Thu, Mar 25, 2010 - Page 3 News List

Officials defend nation's observer status at WHA

By Flora Wang  /  STAFF REPORTER

Health and diplomatic officials yesterday defended the government’s participation at the World Health Assembly (WHA) as an observer after former health minister Chen Chien-jen (陳建仁) said the nation’s participation in WHO-related activities remained limited.

At a press conference held by the Chinese Nationalist Party (KMT) caucus at the legislature, Vice Minister of Foreign Affairs David Lin (林永樂) said the nation had had more interaction with members of the WHO since Taiwan was invited to attend the WHA as an observer last year.

“We believe this is a specific development and we also hope we can increase the nation’s medical and health cooperation with other countries so that Taiwan can make a bigger contribution to the world,” Lin said.

Vice Minister of Health Chang Shan-chwen (張上淳) said that Taiwan was able to receive first-hand epidemic information from the WHO and its member states over the past year.

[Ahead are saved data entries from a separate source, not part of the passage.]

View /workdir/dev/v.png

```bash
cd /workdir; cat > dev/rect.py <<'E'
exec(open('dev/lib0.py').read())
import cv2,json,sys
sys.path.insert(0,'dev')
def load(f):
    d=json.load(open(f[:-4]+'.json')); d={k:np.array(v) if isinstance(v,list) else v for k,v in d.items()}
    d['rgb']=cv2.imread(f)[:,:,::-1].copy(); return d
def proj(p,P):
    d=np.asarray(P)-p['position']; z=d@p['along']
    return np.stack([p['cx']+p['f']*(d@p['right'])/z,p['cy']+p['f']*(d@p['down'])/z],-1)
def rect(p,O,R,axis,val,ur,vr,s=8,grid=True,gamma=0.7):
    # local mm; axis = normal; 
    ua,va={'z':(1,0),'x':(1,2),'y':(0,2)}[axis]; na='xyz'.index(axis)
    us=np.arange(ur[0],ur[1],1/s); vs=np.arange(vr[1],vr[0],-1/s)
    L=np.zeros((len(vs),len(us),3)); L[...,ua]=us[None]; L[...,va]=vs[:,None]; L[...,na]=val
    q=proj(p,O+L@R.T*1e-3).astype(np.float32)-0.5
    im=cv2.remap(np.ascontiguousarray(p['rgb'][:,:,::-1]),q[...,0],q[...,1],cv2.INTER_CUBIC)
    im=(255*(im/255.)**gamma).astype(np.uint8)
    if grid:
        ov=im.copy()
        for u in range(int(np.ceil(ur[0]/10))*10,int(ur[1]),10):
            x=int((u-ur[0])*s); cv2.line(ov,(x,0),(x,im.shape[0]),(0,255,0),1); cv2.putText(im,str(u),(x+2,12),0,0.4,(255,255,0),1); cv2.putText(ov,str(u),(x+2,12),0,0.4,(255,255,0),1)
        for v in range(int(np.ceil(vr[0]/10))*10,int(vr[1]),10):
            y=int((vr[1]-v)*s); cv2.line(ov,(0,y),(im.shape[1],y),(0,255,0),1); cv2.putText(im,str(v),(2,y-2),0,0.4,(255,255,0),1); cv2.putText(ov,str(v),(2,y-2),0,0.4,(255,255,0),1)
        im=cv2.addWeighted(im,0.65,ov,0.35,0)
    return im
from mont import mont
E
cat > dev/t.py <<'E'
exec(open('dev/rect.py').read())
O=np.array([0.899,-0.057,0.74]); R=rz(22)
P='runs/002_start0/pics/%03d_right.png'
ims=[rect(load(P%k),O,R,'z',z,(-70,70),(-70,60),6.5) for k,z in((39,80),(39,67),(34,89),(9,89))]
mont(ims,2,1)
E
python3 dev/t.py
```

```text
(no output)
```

“We successfully obtained information related to A(H1N1) during its outbreak, vaccine strains to help produce the A(H1N1) vaccine and virus strains to help us understand the virus,” Chang said.

The KMT called the press conference after Chen, who participated at the WHA last year as an expert, said Taiwan still did not enjoy equal status, nor could it fully interact with the organization’s members.

Chen said the WHO’s International Agency for Research on Cancer asked him last year to recommend Taiwanese experts to write books on esophageal cancer, but the agency later regretted the decision because it had to seek China’s consent.

Taipei received an invitation from the WHO Secretariat this week to attend this year’s WHA meeting in May as an observer using the name “Chinese Taipei.”

It will be the second year Taiwan has been invited to attend the conference.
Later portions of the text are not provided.